Hieronymous Alloy posted:

How does it handle the footnotes

BananaNutkins posted:

I think they're appended to the end. I can't think of a better way to do it in pure audio.

This is how I read my first few Discworld books (read the book and then the footnotes all at once, afterwards) until I figured out that the footnotes in ebooks are direct links to the footnote in question. On one hand, half the footnotes are just a quick punchline, which would be fine to just throw in parentheses in-line with the story; on the other, sometimes you see a three paragraph footnote on dwarven history, and I think it’s ok to move those kind of things to the end. In the general sense, I guess it depends on how the author intended them to be read.

Larry Parrish
Jul 9, 2012

by Jeffrey of YOSPOS

Stupid_Sexy_Flander posted:

Been reading Behold! Humanity as a series and it's pretty neat. I enjoy the bright and somewhat upbeat future idea instead of the normal dystopian all is bleak and sad future idea.
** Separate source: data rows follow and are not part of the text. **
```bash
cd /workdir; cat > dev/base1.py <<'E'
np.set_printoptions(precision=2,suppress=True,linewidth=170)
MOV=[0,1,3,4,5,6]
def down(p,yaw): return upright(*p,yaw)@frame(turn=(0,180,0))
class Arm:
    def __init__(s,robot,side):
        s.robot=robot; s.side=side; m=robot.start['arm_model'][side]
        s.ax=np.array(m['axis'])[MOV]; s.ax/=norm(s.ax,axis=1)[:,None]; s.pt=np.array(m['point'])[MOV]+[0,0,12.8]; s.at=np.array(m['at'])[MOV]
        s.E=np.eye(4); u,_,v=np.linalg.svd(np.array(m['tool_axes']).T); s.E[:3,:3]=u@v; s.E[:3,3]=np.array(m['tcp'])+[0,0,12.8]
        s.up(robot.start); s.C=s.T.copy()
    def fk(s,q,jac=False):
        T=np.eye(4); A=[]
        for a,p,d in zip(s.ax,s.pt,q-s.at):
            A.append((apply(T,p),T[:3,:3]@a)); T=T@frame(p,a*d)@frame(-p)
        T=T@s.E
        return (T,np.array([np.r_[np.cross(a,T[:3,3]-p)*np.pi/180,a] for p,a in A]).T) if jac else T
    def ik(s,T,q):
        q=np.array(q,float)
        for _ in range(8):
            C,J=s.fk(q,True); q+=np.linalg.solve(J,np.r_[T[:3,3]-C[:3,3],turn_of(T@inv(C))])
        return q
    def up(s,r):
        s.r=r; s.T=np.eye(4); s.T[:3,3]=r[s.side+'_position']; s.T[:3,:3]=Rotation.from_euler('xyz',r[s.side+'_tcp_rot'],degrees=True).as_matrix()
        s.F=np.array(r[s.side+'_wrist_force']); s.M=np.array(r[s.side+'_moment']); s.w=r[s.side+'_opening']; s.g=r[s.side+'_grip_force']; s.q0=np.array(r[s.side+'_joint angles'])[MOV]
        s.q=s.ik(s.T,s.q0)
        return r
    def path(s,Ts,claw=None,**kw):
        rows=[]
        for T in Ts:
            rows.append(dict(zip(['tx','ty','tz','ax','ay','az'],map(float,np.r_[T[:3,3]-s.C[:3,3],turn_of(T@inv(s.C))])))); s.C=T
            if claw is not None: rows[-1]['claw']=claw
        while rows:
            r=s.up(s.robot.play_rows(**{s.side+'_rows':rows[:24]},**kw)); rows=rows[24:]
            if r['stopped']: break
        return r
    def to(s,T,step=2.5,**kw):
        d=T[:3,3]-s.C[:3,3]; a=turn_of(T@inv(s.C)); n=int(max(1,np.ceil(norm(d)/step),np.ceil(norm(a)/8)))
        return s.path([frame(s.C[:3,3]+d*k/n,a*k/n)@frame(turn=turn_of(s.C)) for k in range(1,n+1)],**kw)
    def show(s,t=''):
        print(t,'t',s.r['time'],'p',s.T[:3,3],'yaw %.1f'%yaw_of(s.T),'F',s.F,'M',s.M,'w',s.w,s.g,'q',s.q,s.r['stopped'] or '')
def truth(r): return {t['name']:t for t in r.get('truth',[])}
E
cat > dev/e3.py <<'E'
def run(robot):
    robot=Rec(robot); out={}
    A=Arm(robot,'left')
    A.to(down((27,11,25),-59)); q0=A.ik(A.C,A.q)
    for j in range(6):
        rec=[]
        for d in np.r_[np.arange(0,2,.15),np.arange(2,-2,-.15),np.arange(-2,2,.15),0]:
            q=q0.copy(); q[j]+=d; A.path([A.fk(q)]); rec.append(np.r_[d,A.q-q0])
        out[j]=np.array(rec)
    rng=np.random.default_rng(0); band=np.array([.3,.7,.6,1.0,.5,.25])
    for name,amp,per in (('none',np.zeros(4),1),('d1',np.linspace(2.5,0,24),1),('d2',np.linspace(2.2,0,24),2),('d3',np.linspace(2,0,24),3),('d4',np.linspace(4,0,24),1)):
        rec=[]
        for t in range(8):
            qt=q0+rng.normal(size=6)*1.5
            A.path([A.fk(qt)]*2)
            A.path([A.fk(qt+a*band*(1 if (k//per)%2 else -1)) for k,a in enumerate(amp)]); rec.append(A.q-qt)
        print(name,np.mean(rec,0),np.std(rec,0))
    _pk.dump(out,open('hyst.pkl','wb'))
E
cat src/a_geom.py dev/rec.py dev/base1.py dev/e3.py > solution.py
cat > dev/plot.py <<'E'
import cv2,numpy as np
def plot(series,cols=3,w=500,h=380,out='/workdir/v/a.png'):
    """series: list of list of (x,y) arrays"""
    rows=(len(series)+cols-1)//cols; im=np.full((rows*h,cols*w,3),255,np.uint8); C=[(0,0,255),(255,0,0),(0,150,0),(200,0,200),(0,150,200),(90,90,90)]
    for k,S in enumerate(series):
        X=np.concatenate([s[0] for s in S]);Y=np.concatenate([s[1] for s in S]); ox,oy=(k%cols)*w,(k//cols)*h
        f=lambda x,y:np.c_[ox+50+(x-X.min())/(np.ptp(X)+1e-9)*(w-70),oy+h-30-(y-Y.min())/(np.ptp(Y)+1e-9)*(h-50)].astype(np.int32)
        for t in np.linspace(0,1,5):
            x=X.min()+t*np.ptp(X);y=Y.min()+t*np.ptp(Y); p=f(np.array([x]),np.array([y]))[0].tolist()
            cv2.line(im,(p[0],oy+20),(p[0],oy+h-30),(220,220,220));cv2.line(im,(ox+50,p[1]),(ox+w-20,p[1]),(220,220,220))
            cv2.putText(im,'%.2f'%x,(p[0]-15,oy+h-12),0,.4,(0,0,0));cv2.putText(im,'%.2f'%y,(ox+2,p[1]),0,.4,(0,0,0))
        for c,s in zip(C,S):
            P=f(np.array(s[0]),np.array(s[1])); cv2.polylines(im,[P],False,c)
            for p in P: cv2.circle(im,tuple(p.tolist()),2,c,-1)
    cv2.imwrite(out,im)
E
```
It's got some pretty goddamn weird subcultures in there though like kawaii 40k marines, etc.

i read this too lol. i love the kawaii Marines because the hilarious part is while there are people out there using SUDS to roleplay 40k, the various Idiots are latent psychics from the glassing of Terra who have permanent psychotic rage both from mat-trans overuse and being alive and hearing the death scream at the time permanently overwriting their consciousness lol. there was a real Terran imperium and a real digital omnissiah, so these insane old warriors kind of confuse it with 40k lol

some of that is from the side stories that aren't published in the main volumes (yet) so I spoilered but it's whatever. anyway, I really love that stupid setting. It has every trope you can think of lovingly crafted into something that doesn't feel like a joke.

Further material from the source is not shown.